Dès le milieu de l’année 1938  Carl Orff travaille aux scènes initiales d’un conte qui contrasterait avec son œuvre précédente "Der Mond". Pour cela, il élabore différentes versions textuelles et musicales. L’ouvrage intitulé "Deutsche Sprichwörter" de Karl Simrocks (1846) dont Orff se sert comme support pour concevoir un passage de l’histoire – les trois énigmes formulées par le roi –, constitue la principale source d’inspiration pour la conception dramaturgique de l’œuvre. Ce recueil de "Proverbes allemands" pleins de truculence stimule l’esprit créatif du compositeur qui y trouve aussi des correspondances avec ses conceptions musicales.[2]

 

(Photo de scène, Tokyo,1958)
(Affiche d’Helmut Jürgens pour la première à la Städtische Bühnen de Francfort/Main, 1943)
(Scénographie, dessin d’Helmut Jürgens pour la première, Francfort/Main 1943)

 

Si "Carmina Burana" a permis à Carl Orff d’affiner son style musical, "Die Kluge" lui permet de définir son style dramaturgique.
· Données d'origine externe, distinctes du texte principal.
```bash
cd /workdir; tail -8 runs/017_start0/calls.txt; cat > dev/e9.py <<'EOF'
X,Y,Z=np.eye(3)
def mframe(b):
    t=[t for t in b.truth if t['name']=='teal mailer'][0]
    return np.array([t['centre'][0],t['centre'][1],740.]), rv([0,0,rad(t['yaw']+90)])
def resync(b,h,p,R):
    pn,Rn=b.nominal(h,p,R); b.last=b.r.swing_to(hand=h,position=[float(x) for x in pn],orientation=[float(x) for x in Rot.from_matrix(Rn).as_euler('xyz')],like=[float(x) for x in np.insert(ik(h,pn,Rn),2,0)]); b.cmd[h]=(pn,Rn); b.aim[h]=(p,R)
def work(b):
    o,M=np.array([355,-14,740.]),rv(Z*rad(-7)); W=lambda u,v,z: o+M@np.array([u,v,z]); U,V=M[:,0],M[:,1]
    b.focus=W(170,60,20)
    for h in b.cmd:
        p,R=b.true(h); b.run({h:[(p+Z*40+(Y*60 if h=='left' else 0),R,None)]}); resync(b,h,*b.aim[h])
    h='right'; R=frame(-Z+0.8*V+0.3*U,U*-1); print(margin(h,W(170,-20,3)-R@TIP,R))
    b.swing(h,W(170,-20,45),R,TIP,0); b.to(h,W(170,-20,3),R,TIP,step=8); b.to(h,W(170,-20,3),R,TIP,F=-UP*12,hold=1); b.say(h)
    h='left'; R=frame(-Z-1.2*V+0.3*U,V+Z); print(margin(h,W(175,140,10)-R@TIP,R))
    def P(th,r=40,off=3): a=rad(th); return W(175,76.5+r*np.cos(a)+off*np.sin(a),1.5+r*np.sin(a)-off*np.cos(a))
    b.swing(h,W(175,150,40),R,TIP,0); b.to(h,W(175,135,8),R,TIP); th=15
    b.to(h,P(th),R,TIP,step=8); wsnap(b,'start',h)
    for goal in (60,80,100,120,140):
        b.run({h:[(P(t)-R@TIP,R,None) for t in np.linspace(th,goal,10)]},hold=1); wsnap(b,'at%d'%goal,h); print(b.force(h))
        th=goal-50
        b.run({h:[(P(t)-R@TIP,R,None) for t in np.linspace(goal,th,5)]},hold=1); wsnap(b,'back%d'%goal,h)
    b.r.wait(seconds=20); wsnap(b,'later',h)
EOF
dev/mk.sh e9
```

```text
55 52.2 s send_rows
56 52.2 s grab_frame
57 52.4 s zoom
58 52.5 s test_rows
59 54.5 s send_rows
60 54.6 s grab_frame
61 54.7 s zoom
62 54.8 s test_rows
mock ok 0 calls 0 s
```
Il combine une langue sèche à un style musical abrupt afin de créer une forme théâtrale de la représentation qui ne détaille par les personnages, mais en propose plutôt une esquisse.Ceci explique l’importance d’un texte au style linguistique si particulier. L’ensemble est conçu avec une efficacité dramaturgique charnue et vivante : emploi du style direct, construction syntaxique brève, jeux dialogués antithétiques, pertinence du choix des mots, et recours à des vers de mirliton qui confèrent au texte un style de jeu populaire. 
Conçu par Orff, le libretto de la pièce réunit les éléments du conte, du théâtre populaire et de la comédie bavaroise en un jeu sur le sens empreint de joie et de gravité. [3]

 

(Scénographie, dessin d’Helmut Jürgens, 1943)
(Carl Orff, 1939; photo : Madeline Winkler-Betzendahl, Deutsches Theatermuseum de Munich)
(Photo de scène, Tokyo, 1958)

 

La première représentation est couronnée de succès. Au lendemain de la guerre, cette pièce est la plus acclamée après "Carmina Burana". Traduite dans plus de vingt langues, elle est inscrite au répertoire de plusieurs théâtres.[2]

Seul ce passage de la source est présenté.